White Horse by Alex Adams
Published by Atria/Emily Bestler Books, an imprint of Simon & Schuster
When I wake, the world is still gone. -p. 5
Zoe is thirty, working at as a janitor at Pope Pharmaceuticals when the jar shows up in her house. Her alarm system didn’t register an intruder, and there’s nothing to indicate where the jar came from, or why it is there. To deal with the strange appearance, Zoe enlists the help of friends who work at the museum to try to figure out what exactly the jar is, but she also heads to a therapist, with an alleged dream about a jar.

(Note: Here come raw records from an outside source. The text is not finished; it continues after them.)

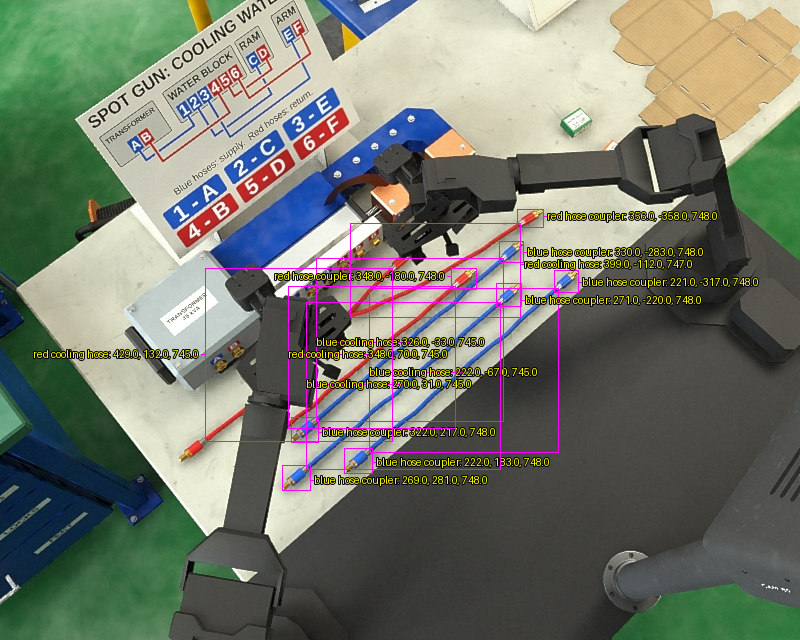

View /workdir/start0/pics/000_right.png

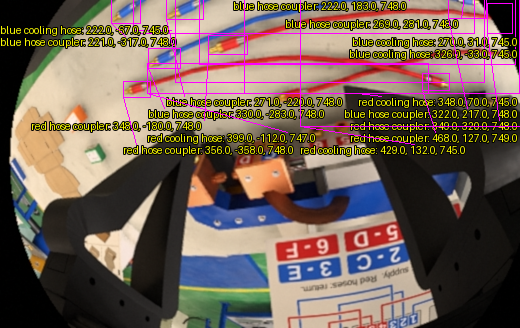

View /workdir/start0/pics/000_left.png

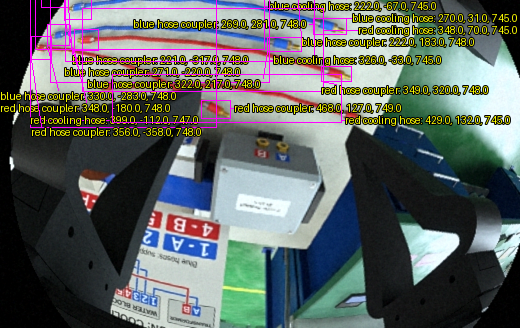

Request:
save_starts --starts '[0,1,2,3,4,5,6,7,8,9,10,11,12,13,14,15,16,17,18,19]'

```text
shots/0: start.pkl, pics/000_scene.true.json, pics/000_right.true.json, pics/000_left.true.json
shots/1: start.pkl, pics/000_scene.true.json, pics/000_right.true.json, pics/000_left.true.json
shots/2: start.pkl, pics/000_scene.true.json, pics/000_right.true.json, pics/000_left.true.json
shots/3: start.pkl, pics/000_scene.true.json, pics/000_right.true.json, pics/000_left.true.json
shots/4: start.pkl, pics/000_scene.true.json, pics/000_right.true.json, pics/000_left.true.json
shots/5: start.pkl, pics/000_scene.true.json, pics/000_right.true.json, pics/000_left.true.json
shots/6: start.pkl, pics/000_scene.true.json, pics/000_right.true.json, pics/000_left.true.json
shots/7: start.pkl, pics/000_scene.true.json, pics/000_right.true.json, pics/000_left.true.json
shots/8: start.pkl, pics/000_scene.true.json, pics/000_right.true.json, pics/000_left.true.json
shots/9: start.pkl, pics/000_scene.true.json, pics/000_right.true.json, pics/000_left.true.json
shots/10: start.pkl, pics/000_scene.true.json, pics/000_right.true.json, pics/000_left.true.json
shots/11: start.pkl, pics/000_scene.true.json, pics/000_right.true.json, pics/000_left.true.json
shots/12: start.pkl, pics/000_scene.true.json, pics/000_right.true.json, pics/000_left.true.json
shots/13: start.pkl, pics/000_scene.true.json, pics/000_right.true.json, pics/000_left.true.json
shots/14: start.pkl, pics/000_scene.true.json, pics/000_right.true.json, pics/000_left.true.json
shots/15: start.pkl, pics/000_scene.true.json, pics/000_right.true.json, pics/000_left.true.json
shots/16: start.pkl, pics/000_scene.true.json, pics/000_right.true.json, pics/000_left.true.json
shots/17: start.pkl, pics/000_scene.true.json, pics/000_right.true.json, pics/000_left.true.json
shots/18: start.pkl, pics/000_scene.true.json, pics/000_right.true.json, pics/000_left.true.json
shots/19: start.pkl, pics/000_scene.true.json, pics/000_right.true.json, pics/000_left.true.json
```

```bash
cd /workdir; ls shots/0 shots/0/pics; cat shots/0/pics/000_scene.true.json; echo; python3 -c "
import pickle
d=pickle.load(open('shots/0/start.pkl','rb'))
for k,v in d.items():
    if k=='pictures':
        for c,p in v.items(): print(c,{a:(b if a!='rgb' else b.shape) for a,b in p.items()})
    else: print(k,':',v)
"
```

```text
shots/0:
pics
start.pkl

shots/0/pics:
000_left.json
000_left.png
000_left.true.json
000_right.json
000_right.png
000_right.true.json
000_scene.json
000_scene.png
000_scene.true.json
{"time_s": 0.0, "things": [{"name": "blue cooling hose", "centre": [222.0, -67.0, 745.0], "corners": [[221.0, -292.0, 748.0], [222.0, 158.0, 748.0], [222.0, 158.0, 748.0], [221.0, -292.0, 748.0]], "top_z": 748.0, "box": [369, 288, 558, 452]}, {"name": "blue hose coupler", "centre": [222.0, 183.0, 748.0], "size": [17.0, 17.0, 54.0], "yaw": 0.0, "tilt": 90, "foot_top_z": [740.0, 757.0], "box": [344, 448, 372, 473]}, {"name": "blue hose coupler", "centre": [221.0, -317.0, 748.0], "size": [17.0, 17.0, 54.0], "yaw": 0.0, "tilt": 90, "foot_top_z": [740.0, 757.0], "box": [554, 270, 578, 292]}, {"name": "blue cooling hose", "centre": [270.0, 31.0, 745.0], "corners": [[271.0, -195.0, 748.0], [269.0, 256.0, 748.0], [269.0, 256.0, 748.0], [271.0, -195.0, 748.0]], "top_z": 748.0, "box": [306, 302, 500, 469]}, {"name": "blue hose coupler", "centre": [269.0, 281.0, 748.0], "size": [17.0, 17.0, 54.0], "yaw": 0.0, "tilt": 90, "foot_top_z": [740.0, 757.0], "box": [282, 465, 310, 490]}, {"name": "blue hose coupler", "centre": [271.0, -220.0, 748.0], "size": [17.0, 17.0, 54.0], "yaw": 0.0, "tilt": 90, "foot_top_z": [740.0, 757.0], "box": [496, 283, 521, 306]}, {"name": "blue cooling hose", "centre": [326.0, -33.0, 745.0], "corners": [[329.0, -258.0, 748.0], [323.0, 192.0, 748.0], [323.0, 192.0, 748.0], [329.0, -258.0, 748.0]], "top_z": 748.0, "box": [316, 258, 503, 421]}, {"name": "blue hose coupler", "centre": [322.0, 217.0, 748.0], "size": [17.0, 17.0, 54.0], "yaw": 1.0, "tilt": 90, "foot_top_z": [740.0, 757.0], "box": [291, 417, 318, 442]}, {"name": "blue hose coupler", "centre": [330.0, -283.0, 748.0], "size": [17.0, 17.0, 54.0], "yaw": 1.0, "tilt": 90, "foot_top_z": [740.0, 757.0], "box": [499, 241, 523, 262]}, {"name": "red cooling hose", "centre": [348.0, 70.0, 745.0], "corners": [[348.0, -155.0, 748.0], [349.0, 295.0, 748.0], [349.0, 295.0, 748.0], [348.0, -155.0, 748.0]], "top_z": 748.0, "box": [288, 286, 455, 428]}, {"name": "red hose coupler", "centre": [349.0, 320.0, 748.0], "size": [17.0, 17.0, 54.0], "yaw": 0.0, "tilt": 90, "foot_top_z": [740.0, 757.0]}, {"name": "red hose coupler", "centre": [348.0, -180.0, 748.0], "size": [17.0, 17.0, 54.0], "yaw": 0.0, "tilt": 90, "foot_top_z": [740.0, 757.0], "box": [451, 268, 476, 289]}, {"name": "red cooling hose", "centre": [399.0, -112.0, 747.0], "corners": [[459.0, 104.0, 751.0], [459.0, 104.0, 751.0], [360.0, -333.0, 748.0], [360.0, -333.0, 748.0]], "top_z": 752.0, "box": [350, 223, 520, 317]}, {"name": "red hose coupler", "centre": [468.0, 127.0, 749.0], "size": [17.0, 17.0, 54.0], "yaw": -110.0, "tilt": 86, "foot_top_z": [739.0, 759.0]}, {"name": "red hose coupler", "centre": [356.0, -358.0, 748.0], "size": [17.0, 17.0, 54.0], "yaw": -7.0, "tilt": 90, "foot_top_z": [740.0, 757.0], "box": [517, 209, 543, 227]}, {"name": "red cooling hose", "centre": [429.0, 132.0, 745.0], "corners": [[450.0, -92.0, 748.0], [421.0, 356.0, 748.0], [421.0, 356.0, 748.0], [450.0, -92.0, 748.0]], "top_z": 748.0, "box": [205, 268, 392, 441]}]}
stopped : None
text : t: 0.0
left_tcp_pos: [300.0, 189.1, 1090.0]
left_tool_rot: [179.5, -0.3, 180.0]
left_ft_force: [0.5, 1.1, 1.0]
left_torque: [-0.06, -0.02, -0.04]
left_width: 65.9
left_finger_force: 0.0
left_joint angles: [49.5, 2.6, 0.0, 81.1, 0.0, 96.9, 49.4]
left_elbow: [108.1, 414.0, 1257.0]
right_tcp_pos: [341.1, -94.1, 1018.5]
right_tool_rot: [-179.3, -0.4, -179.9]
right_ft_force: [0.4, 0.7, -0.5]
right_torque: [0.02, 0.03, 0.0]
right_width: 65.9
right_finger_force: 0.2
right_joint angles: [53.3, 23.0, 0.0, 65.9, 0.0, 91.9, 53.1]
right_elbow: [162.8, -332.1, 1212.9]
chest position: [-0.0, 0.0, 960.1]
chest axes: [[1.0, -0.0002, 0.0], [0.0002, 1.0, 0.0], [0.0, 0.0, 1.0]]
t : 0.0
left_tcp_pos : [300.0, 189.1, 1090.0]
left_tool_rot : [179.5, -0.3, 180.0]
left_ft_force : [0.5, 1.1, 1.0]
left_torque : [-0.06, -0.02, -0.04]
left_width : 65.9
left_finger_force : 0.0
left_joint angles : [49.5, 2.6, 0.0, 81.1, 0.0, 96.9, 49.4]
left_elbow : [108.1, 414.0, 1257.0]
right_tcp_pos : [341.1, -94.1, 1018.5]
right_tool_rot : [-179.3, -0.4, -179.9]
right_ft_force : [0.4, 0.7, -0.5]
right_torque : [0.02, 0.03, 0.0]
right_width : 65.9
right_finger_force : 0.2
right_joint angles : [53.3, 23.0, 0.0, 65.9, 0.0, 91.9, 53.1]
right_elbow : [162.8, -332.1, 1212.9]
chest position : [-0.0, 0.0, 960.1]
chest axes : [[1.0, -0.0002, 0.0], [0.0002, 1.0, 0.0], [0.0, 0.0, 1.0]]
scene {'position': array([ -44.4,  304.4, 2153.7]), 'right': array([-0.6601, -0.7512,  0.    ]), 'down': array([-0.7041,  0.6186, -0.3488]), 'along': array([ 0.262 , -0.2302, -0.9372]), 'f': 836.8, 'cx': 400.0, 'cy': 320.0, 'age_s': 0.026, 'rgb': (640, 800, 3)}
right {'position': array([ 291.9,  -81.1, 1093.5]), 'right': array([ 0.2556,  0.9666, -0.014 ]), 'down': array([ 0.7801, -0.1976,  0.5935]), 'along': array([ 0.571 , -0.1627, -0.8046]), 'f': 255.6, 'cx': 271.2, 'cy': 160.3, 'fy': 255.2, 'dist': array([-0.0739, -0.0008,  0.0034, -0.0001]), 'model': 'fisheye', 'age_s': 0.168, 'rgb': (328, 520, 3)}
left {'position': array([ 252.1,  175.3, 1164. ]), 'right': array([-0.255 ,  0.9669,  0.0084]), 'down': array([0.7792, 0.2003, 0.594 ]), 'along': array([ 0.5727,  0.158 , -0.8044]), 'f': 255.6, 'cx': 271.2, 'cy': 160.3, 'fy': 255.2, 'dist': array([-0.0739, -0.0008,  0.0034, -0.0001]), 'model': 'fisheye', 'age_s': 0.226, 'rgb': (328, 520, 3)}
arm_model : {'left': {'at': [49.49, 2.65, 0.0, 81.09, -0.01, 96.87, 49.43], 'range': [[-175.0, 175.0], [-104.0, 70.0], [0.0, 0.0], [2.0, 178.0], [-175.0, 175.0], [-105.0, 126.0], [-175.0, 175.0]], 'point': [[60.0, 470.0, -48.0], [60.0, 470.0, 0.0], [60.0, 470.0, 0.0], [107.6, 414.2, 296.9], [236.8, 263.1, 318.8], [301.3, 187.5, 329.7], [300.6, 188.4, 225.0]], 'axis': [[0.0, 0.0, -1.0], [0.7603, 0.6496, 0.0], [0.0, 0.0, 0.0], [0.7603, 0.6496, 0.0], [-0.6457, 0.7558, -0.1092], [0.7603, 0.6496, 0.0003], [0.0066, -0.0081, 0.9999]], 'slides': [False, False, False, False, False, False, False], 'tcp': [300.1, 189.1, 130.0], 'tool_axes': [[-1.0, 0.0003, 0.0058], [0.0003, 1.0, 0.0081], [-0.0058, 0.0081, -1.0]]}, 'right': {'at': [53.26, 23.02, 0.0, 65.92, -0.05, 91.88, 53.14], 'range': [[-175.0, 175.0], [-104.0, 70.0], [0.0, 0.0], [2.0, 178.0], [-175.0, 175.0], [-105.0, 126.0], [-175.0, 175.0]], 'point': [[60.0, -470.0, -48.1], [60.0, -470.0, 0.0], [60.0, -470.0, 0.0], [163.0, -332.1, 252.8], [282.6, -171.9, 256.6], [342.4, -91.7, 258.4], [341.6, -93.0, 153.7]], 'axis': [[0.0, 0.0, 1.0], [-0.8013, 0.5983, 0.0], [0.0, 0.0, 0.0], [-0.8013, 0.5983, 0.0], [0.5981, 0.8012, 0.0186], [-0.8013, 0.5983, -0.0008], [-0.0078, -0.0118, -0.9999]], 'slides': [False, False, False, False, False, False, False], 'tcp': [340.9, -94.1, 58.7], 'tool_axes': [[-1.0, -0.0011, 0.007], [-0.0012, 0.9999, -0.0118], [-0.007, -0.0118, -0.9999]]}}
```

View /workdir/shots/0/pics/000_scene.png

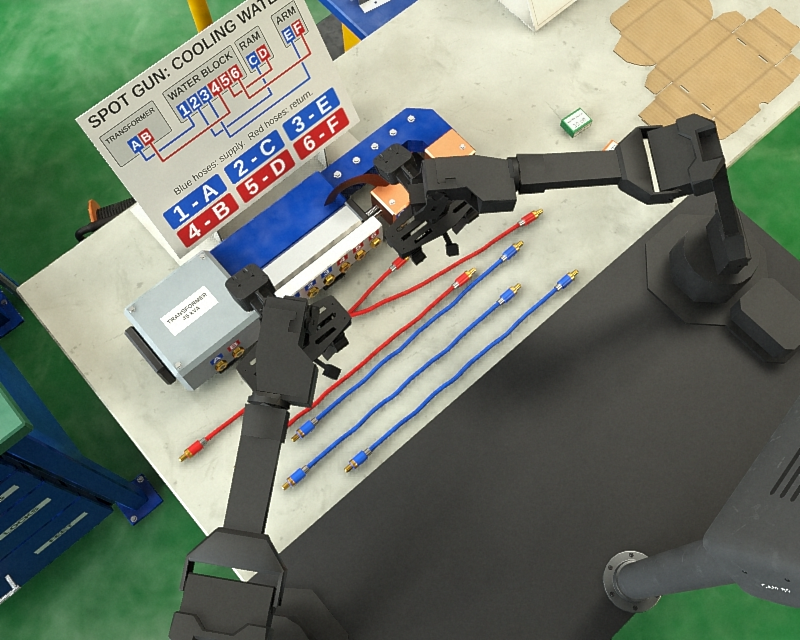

Before long, though, the cats in Zoe’s building all begin to disappear, and people around her start getting sick, first those who examined the jar, then her neighbors. Throughout the city and the world, people begin to die from this bizarre disease, and those who don’t die mutate in bizarre ways. Before long, society is breaking down and the President of the United States has declared that humans are no longer a viable species.
White Horse alternates between the story of the rise of the plague – nicknamed White Horse by a televangelist, after one of the horses of the apocalypse – and Zoe’s present, as she works her way through Europe. During the lead-up to the utter collapse of civilization, Zoe and her therapist, Nick, formed a romantic relationship. She knows that he planned to try to find his parents in Greece, and as the world continues to fall apart she realizes how much she needs to be with him and travels across a dangerous landscape, full of mutants and others who have lost their humanity in an even more terrifying manner, in order to find him once again.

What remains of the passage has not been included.